Electrical Distribution
Increasing demands for more electrical and electronic automotive components produces a greater challenge for designers of the electrical distribution system. The system moves electrical power and signals throughout the vehicle at a wide variety of voltage levels. With each component requiring its own set of wires – one for power, and in many cases a second to control it - the proliferation of wires is reaching a critical mass. To help ease this wiring glut, multiplexing has replaced many of the individual control wires with a common line connected to a central processing unit. That same notion can be applied to distribute the power, but it requires higher voltages. And higher voltages move over thinner wires. Higher voltage levels are the key to reducing the cost associated with moving this power. DuPont can provide materials that thrive in hot, demanding applications and the expertise to deal with arc resistance, moisture resistance, component miniaturization and electrical insulation.

Energy Storage
Electrical energy storage and management are essential to take full advantage of the capabilities of new automotive electrical systems. Though lead acid batteries are the industry standard and likely will continue to play a big role for some time, new battery technologies like Nickel Metal Hydride and Lithium Ion offer the promise of higher energy density, even though they still face a number of technical challenges before their widespread introduction in vehicles.

In addition to batteries, ultracapacitors -- used for rapid storage and discharge of electricity -- also are poised to play a significant complementary role with batteries because of their ability to capture electricity from regenerative braking and allowing for longer battery life. The advance of these new technologies requires new materials and new system designs. From films and membrane technologies to separators and cell and housing packaging, DuPont has materials for higher temperature and chemical resistance that are critical to ensure longer life and lower cost, as well as high reliability and less weight, for these storage devices.

Electrical Powertrain
Automotive designers are striving to develop low-weight, high-output and high-efficiency powertrain systems -- systems that connect all of the components -- from the powerplant or battery to the control unit, to the motors that drive the wheels. These new systems will all require higher voltages and current as high as 400 amps.

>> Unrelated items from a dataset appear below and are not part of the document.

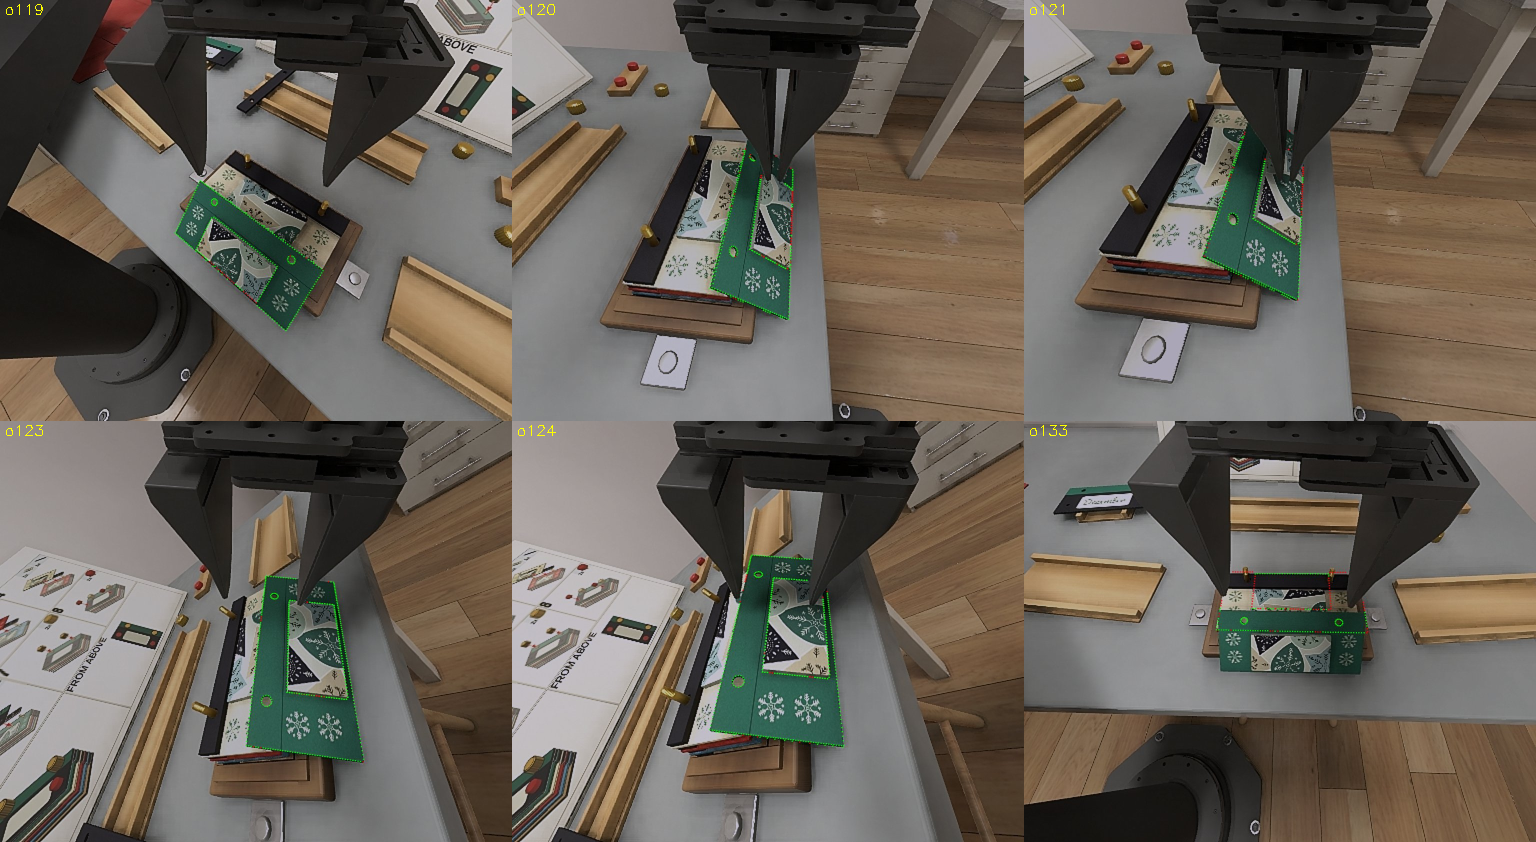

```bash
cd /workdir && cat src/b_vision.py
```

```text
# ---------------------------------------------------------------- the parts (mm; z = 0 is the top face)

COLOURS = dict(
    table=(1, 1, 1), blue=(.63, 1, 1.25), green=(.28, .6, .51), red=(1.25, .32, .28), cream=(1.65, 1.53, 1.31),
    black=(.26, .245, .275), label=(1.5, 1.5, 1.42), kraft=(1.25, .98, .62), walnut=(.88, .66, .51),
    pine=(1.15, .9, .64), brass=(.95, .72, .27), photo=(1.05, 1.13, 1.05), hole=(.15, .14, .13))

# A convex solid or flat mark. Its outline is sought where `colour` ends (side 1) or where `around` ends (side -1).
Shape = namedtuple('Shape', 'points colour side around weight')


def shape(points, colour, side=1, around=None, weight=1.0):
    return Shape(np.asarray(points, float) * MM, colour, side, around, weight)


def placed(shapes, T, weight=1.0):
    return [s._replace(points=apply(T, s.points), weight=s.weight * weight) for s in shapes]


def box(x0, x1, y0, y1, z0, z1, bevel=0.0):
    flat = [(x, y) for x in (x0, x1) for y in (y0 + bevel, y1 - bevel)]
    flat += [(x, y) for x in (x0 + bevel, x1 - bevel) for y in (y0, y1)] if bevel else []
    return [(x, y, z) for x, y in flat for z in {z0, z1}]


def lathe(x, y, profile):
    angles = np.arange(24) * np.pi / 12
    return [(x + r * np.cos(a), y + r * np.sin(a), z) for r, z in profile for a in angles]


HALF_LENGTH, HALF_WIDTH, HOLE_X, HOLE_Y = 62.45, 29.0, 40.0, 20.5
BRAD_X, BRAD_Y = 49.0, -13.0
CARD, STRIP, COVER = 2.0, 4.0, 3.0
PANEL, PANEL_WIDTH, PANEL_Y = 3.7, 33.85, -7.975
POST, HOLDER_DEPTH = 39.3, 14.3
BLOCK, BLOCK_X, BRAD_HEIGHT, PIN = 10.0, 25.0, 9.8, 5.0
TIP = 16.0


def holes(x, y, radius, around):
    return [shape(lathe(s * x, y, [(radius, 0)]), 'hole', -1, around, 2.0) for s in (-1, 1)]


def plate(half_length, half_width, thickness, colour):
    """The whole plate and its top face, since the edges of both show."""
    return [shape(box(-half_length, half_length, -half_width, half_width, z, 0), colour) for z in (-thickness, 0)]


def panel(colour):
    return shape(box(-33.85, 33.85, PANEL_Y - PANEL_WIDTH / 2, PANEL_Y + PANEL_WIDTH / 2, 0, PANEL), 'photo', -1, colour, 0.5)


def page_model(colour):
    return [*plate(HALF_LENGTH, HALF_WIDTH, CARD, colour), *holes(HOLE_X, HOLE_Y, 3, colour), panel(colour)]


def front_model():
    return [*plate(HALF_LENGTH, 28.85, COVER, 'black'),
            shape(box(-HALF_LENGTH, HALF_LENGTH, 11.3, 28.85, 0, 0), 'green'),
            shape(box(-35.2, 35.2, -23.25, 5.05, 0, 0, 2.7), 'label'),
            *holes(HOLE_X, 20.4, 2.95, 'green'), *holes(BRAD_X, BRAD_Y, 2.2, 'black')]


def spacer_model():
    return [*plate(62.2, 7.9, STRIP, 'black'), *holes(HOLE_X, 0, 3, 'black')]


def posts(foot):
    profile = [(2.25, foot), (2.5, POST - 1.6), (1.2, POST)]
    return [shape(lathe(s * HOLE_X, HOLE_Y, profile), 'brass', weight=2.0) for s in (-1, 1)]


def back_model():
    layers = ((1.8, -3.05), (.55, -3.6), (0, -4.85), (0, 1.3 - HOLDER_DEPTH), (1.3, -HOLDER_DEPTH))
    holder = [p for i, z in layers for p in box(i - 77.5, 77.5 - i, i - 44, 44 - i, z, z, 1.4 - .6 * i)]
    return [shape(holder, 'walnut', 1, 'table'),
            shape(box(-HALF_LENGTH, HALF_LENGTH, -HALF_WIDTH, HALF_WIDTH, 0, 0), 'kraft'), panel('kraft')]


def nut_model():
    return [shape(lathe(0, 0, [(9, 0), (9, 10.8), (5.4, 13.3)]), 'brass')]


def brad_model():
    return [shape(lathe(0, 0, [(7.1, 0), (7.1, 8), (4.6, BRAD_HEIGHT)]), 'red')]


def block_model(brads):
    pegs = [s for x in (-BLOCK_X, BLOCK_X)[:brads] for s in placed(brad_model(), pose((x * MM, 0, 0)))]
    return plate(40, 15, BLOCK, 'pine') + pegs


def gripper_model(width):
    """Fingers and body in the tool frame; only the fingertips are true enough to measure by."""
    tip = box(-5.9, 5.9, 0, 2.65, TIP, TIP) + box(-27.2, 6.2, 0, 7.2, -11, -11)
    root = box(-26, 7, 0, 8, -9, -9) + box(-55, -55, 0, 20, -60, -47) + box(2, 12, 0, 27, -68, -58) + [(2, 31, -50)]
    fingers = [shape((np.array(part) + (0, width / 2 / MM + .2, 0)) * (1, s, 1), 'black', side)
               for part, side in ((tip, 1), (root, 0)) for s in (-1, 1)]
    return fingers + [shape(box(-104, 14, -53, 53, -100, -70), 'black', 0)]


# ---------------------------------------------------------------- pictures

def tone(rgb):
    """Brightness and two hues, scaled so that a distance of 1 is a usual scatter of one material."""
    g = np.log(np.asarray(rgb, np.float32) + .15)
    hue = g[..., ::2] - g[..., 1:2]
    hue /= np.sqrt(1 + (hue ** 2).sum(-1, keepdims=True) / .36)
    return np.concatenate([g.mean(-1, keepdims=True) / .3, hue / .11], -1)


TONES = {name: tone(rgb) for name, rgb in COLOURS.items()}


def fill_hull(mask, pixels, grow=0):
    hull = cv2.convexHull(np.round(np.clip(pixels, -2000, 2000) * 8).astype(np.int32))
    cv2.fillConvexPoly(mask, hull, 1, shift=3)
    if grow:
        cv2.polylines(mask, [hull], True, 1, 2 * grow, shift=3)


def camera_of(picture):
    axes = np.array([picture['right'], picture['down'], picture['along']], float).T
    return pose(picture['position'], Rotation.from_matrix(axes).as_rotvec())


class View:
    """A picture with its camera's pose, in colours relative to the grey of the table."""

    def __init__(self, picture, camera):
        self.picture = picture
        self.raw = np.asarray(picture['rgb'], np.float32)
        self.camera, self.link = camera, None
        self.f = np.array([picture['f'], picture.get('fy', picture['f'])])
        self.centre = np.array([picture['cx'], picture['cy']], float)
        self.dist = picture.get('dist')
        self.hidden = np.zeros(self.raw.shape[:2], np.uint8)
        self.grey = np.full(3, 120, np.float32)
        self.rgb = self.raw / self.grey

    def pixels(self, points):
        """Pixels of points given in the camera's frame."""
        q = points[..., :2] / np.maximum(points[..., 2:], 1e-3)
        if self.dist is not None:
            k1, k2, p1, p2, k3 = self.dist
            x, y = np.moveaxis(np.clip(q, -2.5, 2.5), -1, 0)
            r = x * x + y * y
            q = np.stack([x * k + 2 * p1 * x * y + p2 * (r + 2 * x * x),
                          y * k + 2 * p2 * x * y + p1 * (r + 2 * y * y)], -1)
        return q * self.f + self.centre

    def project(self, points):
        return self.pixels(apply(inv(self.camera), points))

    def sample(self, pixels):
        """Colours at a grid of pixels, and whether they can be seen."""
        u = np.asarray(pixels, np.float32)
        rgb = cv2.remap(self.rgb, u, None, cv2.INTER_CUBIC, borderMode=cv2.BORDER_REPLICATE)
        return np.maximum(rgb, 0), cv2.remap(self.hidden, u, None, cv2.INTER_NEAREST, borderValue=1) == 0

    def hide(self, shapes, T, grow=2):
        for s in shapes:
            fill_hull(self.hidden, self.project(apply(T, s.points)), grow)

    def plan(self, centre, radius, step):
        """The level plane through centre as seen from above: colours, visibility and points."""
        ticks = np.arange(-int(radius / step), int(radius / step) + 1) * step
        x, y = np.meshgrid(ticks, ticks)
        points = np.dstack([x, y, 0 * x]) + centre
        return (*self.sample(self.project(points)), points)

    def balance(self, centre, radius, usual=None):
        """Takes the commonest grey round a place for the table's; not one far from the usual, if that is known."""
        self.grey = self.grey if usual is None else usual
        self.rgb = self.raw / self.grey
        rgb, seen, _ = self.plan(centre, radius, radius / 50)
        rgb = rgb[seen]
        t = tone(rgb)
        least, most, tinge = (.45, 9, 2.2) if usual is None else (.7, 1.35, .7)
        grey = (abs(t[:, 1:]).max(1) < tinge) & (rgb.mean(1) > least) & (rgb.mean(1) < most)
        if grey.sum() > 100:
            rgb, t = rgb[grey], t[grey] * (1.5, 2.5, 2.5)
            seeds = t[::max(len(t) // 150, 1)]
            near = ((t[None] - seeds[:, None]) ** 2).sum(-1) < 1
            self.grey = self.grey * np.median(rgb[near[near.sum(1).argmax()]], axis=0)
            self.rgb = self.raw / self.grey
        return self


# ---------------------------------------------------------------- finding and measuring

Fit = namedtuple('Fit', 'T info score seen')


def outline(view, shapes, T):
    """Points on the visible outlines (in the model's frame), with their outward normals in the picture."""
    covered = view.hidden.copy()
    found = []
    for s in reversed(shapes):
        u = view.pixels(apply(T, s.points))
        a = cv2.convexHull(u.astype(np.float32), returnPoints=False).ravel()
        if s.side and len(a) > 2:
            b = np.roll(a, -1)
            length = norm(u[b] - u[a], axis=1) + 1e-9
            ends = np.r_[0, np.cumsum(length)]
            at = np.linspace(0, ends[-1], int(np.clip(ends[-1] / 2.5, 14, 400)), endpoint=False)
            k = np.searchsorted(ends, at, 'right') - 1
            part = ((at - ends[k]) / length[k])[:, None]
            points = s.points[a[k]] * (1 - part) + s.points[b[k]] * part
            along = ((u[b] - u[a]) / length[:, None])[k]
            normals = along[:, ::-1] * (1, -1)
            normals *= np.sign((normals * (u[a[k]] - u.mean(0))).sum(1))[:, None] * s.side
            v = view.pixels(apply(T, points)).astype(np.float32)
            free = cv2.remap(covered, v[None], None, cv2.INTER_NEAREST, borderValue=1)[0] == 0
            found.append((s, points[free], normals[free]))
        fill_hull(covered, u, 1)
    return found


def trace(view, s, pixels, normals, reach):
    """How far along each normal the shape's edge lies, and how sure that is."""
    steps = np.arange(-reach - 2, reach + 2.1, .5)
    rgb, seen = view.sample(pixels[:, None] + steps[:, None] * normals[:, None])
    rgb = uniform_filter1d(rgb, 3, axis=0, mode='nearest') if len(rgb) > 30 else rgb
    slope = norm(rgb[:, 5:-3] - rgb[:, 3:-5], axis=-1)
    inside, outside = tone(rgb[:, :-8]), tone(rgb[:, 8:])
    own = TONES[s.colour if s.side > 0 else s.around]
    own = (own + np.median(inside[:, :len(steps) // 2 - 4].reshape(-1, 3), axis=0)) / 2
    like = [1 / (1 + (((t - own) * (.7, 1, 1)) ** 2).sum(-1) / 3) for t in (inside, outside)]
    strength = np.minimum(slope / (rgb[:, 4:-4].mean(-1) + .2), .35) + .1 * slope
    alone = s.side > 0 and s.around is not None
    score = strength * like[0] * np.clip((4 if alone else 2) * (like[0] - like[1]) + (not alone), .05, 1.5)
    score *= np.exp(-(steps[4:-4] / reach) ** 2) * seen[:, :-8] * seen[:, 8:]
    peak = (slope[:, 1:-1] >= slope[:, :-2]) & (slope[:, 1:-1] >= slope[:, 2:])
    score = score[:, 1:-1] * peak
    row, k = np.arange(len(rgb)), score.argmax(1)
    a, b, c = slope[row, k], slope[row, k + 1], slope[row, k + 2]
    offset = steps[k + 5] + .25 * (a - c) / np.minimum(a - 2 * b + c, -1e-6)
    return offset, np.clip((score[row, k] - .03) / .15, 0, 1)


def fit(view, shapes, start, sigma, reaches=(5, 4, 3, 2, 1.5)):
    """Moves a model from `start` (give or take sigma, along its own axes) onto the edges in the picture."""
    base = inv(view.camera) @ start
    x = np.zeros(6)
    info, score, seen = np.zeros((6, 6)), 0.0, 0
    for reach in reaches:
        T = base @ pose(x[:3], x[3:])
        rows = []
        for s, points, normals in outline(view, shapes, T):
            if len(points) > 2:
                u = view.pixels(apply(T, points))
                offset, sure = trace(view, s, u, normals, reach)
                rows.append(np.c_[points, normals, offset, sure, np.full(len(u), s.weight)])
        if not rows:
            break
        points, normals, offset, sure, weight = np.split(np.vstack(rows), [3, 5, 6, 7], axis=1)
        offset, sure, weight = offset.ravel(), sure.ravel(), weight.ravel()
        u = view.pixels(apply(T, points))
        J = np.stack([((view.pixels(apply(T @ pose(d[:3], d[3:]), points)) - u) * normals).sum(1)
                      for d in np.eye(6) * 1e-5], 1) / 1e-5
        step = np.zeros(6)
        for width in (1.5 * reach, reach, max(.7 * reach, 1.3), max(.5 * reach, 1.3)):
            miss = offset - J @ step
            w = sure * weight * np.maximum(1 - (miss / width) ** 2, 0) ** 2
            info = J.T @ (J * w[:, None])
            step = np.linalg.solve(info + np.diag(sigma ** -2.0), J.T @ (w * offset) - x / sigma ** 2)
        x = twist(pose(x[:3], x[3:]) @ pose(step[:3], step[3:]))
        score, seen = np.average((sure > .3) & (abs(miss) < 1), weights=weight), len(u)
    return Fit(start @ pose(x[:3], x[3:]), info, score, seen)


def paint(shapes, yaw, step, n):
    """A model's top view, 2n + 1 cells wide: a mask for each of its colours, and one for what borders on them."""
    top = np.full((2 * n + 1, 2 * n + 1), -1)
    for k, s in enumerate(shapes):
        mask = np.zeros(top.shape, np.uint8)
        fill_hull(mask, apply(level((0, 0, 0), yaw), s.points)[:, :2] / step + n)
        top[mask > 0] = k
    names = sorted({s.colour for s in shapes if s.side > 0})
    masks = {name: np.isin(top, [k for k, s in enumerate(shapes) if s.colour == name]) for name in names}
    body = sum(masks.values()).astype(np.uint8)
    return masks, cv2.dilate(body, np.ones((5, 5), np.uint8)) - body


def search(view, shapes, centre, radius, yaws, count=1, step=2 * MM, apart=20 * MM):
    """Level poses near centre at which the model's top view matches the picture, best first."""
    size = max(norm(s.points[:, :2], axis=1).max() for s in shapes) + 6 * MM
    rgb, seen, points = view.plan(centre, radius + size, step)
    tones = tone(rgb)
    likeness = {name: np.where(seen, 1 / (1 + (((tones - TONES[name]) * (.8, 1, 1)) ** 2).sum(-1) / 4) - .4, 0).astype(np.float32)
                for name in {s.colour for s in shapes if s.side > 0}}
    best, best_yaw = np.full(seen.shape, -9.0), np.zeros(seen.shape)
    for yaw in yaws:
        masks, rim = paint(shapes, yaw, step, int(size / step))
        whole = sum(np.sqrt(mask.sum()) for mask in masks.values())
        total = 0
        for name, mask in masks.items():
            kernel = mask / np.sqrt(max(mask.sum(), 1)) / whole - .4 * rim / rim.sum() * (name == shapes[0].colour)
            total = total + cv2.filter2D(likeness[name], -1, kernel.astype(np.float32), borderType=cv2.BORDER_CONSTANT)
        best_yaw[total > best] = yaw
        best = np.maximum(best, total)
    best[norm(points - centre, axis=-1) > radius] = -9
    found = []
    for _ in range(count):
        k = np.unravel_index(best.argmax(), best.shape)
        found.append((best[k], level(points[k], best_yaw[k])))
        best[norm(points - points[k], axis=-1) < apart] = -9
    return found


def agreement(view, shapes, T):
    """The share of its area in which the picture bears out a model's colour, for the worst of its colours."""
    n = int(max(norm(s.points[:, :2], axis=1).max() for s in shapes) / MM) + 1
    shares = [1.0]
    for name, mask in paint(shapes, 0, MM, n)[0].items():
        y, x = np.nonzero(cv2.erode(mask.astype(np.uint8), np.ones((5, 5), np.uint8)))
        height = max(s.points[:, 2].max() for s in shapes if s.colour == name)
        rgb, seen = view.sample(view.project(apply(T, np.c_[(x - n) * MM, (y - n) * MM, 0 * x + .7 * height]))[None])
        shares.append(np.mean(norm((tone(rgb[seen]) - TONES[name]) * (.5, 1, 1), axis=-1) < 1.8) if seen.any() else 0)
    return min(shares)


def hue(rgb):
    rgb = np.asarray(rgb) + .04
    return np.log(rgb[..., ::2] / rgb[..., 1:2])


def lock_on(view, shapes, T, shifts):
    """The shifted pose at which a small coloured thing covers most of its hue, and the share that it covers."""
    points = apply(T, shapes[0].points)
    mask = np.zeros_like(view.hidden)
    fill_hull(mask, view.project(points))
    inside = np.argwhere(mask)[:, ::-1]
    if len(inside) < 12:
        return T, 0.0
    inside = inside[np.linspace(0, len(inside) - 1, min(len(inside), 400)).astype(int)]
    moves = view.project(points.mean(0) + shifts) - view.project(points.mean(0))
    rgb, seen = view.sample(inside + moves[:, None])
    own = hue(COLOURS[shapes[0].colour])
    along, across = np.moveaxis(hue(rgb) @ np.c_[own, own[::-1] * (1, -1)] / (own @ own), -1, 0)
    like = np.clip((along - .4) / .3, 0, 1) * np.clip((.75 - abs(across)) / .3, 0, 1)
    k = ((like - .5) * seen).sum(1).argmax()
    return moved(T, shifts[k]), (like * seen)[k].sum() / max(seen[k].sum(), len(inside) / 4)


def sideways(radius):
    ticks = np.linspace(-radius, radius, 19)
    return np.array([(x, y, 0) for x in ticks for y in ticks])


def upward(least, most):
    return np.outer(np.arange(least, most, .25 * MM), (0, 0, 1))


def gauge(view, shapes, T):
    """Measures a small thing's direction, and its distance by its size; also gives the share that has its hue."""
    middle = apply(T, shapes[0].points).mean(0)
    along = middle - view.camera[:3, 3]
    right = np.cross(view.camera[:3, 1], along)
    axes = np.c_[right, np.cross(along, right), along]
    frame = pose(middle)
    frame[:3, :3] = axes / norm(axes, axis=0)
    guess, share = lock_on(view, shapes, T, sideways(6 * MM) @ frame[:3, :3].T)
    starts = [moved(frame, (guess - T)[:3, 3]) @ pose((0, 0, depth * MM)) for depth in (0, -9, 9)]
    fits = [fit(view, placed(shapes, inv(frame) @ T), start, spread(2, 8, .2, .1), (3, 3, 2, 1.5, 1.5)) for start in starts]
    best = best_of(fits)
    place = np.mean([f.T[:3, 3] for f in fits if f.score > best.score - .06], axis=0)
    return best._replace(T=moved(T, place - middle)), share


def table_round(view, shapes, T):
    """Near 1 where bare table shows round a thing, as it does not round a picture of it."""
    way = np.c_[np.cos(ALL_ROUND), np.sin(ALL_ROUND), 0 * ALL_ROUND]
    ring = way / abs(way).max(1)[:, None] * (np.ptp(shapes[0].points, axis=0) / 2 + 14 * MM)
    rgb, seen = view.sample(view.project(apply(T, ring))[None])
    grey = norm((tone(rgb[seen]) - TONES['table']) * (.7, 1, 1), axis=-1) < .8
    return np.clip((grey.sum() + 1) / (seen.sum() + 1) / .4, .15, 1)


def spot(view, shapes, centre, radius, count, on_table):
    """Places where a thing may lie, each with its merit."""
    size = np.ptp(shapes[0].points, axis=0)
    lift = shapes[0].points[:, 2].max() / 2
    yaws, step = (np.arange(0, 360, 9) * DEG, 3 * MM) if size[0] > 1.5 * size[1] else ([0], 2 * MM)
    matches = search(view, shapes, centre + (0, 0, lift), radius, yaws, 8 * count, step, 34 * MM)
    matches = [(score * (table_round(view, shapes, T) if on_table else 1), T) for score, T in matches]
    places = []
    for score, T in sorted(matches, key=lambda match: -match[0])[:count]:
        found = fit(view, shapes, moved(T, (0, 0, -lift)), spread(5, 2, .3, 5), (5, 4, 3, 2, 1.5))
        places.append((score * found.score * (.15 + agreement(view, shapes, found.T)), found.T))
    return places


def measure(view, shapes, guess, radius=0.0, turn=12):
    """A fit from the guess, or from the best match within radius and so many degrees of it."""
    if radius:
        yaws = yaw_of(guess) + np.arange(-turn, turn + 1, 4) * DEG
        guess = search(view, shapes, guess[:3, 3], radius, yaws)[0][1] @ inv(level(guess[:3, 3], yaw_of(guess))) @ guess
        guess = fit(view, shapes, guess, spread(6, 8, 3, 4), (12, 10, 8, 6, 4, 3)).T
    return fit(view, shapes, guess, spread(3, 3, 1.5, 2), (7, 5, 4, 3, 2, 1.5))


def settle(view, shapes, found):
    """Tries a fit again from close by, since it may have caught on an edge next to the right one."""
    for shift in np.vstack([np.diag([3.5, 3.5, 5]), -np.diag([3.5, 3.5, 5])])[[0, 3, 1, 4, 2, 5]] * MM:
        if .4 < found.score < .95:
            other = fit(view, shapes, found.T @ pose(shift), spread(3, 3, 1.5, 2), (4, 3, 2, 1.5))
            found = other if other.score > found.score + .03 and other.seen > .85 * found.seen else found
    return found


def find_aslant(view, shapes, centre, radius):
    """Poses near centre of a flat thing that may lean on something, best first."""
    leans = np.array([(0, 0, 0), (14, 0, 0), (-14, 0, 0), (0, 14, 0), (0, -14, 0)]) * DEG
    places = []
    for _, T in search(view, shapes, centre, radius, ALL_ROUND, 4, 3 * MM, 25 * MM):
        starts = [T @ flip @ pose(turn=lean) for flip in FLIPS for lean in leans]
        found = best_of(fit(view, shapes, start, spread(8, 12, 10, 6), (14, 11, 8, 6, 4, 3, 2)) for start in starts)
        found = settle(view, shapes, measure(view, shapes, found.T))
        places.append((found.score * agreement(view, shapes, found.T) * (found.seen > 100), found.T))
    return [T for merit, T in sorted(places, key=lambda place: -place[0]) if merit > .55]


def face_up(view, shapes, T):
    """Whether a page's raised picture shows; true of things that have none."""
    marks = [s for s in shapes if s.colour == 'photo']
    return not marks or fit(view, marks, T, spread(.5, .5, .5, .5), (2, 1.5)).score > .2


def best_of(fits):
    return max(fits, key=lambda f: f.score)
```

In large part the success of electrically powered vehicles will not be determined solely on their innovative technology, but equally on their environmental impact and at a price that consumers will pay. Key to that will be high-tech DuPont materials that will help shed weight and maintain high power and performance, including the electromagnetic, mechanical and electrical systems that need to be developed for the electrical powertrains of the future.

Thermal Management
No matter where you look in a vehicle, beating the heat (or the cold) is a continuous challenge for automotive engineers.

Designers and engineers are eager to reap the rewards that advanced electronics offer to boost fuel economy, reduce emissions and refine engine performance. Add in higher-voltage electrical architectures for hybrids and 42-volt systems and the challenge becomes even more demanding, while the opportunities increase. DuPont researchers are helping to develop by-wire technology and to provide durable new materials that can control the temperature of both on-engine and off-engine components – such as electric water pumps or integrated starter/alternators -- throughout all areas of the vehicle.

Climate Control
The increasing electric power capabilities of 21rst century vehicles will also make possible the use of electric compressors in air conditioning systems. No longer connected to the engine by pulleys and belts, motors for electric compressor units can be located in the trunk or in wheel wells, for example, to provide better load distribution and functionality. DuPont is involved in the switch to electric compressors, working to help provide new refrigerants, evaporator and condensor constructions and control systems.